The advantages, compared to starting your own new network, should be similar to those for individual franchisees – proven system, known name, established way of operating, and marketing and training support. Of course, despite what the franchisor will tell you, just because a business works in America or Australia doesn’t mean it will work in the UK, or vice versa, certainly not without some local adaptation, but at least it’s a start.
As suggested elsewhere, it would perhaps not be a good move to become a master franchisee of a system which is not franchised in its home country unless you already have experience of running a franchised network. Having said that, there are increasing numbers of skilled practitioners who can assist you on either a consultancy, short-term contract or employed basis until you are confident to proceed on your own – and hopefully you’ll always have the support of your franchisor.

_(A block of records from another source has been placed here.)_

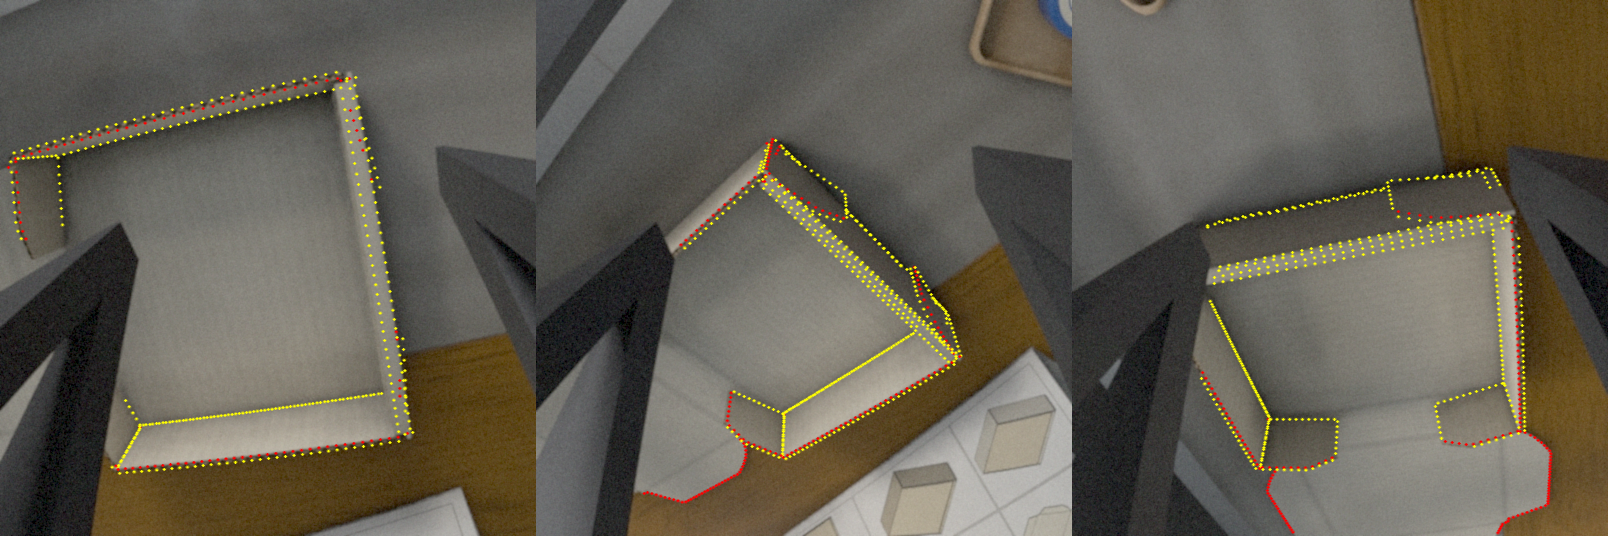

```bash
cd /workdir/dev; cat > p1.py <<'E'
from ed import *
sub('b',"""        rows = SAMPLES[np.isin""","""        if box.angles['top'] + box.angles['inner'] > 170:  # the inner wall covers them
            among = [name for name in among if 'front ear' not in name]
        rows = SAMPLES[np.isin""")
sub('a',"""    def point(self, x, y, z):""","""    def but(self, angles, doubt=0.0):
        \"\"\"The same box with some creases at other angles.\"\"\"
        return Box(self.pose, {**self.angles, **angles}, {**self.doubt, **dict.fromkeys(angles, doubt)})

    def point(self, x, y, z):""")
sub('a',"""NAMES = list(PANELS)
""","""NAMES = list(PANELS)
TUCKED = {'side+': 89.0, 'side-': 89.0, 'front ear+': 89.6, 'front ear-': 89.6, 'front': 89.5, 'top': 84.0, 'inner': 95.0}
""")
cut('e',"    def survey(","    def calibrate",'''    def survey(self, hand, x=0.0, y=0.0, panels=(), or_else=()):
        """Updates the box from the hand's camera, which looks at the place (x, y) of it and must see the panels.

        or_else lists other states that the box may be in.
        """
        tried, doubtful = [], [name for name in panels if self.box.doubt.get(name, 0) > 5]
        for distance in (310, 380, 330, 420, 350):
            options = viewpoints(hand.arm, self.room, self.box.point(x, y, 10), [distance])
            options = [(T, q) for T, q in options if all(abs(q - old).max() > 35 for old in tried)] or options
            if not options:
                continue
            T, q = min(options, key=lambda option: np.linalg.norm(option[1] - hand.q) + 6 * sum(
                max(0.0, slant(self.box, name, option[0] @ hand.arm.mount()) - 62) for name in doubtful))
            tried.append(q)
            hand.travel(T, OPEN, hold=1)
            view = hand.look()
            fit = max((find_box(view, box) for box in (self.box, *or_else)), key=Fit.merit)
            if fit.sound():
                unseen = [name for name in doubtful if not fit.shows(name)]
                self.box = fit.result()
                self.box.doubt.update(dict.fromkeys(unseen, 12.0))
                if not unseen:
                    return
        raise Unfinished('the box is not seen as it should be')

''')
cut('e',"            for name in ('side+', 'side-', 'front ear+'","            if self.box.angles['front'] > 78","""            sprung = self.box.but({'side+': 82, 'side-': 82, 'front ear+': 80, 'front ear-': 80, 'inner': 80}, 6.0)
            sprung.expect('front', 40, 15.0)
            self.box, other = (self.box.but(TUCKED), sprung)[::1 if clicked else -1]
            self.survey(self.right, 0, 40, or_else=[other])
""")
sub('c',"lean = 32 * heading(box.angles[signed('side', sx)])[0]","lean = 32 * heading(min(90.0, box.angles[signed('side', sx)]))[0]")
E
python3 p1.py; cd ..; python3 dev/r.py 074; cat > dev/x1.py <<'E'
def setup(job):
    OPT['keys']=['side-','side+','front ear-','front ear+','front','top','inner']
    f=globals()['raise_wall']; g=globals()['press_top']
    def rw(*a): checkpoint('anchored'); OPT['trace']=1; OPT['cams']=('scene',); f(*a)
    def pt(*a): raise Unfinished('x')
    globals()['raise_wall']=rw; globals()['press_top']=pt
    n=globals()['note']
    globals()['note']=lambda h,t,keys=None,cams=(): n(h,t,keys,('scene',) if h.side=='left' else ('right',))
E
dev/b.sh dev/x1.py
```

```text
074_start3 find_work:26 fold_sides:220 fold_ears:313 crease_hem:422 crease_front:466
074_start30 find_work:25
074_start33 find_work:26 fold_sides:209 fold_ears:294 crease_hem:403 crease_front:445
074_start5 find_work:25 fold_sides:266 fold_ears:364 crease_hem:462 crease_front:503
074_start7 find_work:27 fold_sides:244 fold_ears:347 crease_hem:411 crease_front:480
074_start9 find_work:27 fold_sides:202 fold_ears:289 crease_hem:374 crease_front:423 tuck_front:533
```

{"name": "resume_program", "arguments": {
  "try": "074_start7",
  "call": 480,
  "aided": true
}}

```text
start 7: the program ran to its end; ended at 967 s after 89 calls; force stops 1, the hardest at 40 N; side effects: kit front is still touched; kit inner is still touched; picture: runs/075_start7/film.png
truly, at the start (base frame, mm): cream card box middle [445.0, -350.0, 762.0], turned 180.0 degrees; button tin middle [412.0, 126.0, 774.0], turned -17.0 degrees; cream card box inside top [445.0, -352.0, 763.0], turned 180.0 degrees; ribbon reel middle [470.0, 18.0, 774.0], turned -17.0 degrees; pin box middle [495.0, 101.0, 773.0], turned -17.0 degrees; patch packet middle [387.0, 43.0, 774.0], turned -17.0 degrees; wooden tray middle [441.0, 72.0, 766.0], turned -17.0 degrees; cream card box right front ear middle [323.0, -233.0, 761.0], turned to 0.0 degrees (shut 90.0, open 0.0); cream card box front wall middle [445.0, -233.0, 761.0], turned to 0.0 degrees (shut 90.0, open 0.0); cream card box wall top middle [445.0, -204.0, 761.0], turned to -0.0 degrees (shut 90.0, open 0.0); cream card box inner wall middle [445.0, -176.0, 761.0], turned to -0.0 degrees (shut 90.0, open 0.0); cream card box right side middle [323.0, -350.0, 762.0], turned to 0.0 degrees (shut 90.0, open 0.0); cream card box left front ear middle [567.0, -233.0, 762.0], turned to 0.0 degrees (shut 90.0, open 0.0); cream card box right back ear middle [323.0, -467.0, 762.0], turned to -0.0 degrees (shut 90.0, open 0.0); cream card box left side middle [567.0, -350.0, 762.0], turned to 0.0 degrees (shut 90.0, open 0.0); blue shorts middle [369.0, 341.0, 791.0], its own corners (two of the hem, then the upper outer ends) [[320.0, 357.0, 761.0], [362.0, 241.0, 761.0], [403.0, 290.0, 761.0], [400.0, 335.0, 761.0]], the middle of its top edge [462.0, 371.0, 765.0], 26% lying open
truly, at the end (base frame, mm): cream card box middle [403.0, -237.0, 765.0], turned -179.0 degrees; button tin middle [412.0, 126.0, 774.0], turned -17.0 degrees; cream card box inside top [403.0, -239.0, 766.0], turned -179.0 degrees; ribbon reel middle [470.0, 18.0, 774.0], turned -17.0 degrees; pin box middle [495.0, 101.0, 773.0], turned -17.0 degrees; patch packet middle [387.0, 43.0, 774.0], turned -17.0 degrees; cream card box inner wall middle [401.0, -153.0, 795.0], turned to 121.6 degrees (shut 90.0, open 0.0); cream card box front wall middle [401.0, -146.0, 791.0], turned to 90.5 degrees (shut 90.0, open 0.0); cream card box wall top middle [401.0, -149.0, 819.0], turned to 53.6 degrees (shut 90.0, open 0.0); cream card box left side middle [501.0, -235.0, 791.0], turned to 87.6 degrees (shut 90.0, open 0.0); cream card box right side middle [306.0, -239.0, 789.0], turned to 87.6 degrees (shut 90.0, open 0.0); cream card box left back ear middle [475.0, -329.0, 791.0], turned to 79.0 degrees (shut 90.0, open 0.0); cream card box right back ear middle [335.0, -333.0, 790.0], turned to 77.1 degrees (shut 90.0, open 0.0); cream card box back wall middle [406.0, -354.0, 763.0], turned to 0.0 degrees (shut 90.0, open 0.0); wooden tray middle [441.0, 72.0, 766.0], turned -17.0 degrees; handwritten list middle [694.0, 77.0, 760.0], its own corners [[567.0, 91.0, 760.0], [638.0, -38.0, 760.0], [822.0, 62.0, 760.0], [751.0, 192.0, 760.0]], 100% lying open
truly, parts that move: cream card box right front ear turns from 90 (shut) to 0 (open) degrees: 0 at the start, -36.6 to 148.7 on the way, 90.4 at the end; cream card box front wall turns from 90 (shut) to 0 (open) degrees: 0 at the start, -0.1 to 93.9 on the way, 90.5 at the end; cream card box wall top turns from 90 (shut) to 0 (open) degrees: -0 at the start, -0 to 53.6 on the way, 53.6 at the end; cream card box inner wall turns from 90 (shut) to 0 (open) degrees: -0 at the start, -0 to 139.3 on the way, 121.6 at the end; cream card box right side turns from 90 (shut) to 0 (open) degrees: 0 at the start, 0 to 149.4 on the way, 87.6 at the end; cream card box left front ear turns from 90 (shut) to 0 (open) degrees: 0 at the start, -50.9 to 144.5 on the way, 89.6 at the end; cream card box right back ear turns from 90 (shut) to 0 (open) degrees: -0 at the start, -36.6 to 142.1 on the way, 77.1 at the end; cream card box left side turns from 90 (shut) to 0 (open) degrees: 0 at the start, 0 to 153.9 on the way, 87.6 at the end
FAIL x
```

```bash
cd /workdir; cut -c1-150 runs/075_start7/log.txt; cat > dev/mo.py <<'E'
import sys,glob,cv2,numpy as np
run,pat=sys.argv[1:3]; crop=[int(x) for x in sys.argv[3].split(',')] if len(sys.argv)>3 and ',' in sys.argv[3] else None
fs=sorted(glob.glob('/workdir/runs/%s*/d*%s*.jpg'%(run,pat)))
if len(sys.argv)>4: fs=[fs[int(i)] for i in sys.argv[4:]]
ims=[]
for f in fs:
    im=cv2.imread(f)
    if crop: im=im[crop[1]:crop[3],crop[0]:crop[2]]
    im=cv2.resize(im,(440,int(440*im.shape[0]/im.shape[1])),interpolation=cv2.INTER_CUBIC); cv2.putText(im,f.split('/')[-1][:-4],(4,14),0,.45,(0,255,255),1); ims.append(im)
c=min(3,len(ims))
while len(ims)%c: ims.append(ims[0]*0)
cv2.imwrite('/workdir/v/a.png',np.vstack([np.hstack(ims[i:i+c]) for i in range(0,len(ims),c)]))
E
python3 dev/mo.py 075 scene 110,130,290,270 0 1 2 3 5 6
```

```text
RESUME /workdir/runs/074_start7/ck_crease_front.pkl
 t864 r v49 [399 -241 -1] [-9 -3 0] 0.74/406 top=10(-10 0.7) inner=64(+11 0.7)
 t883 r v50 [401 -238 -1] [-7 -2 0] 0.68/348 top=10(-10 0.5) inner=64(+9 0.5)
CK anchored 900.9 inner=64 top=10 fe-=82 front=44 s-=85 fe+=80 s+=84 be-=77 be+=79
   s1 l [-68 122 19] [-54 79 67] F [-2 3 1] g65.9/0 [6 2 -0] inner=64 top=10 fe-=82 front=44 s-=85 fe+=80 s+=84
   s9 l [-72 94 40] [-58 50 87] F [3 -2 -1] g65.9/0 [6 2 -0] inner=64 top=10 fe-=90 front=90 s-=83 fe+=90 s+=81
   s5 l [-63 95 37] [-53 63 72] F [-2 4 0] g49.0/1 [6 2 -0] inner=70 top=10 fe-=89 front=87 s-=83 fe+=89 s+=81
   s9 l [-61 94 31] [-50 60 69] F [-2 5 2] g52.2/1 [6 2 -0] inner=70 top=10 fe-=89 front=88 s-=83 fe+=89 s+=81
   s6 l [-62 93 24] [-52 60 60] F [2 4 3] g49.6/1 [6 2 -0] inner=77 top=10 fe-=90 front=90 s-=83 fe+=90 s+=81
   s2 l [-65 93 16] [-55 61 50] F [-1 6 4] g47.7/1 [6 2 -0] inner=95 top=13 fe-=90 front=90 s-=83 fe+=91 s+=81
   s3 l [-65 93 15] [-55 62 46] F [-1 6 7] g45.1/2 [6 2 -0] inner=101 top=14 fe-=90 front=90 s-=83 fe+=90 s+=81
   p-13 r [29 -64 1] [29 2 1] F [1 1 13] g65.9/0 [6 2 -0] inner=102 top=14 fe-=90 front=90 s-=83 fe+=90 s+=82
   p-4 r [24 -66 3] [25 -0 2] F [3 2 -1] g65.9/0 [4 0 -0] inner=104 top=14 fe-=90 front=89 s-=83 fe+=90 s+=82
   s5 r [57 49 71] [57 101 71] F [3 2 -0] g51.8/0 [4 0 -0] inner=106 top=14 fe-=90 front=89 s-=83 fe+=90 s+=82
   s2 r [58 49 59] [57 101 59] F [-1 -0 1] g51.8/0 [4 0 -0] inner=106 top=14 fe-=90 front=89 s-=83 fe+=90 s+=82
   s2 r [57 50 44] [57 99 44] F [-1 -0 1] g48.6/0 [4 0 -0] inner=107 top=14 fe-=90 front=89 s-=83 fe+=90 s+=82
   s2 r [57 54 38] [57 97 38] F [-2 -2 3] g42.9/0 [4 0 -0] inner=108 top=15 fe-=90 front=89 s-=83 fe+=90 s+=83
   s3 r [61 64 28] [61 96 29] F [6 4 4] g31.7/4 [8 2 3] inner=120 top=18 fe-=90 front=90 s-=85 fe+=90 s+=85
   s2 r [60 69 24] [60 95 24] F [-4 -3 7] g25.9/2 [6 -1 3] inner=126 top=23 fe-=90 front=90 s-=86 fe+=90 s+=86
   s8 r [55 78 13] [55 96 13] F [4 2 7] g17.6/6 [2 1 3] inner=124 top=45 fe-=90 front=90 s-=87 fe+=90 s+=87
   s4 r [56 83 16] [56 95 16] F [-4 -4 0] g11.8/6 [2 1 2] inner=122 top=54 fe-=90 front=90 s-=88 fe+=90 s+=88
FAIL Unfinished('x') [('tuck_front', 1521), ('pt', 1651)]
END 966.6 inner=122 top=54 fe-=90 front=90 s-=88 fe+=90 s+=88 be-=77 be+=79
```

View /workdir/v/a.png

Being a successful master franchisee requires the same skills as becoming a domestic franchisor – recruiting, training, monitoring and motivating individuals who want to run an independent business outlet. Fortunately these are skills which are increasingly recognisable and definable, and are therefore trainable by experienced training providers. It also brings the same advantages compared to opening company-owned stores – quicker expansion and more motivated local management.
THE AREA DEVELOPER
Area developers need a lot more capital available than do master franchisees because they are going to have to create their own infrastructure and open all their own outlets. Nevertheless, for companies experienced in a particular field – say, food retailing or building facilities management – who have the management expertise but perhaps lack the creativity to develop their own new products or services, or the finance to create a new brand from scratch, taking on a proven system from abroad can present enormous opportunities.
New products for an existing client base or distribution network, or even an opportunity to convert existing stores to a new brand, can quickly transform a business which has perhaps grown tired. Potential conversion works to the advantage of both franchisor and area developer as they can more quickly achieve brand awareness than they would by opening one store at a time.
Having an established network available for conversion is also a good bargaining point for the prospective area developer in reducing the up-front fee on the grounds that income flow from ongoing fees will grow more quickly.
THE UNIT FRANCHISEE
Becoming a unit franchisee for an incoming franchise, through a master franchisee, is no different to joining a domestic franchisor at an early stage of their development, and all the usual caveats apply. On occasions opportunities arise to become a unit franchisee reporting directly to the franchisor, whose support office remains in his home country. This can be a very risky proposition because most likely nothing will have been tested or proven in the destination market, and help could be a long way away and a long time coming. Of course, such a situation could also present opportunities to be in on the ground floor, to negotiate a favourable deal, or even to go on to become the master franchisee, but it should only be considered by someone with a more risk-taking profile than the average franchisee.
The techniques for becoming an international franchisor, or a master franchisee, and finding appropriate partners, are covered in Section 3 of this book.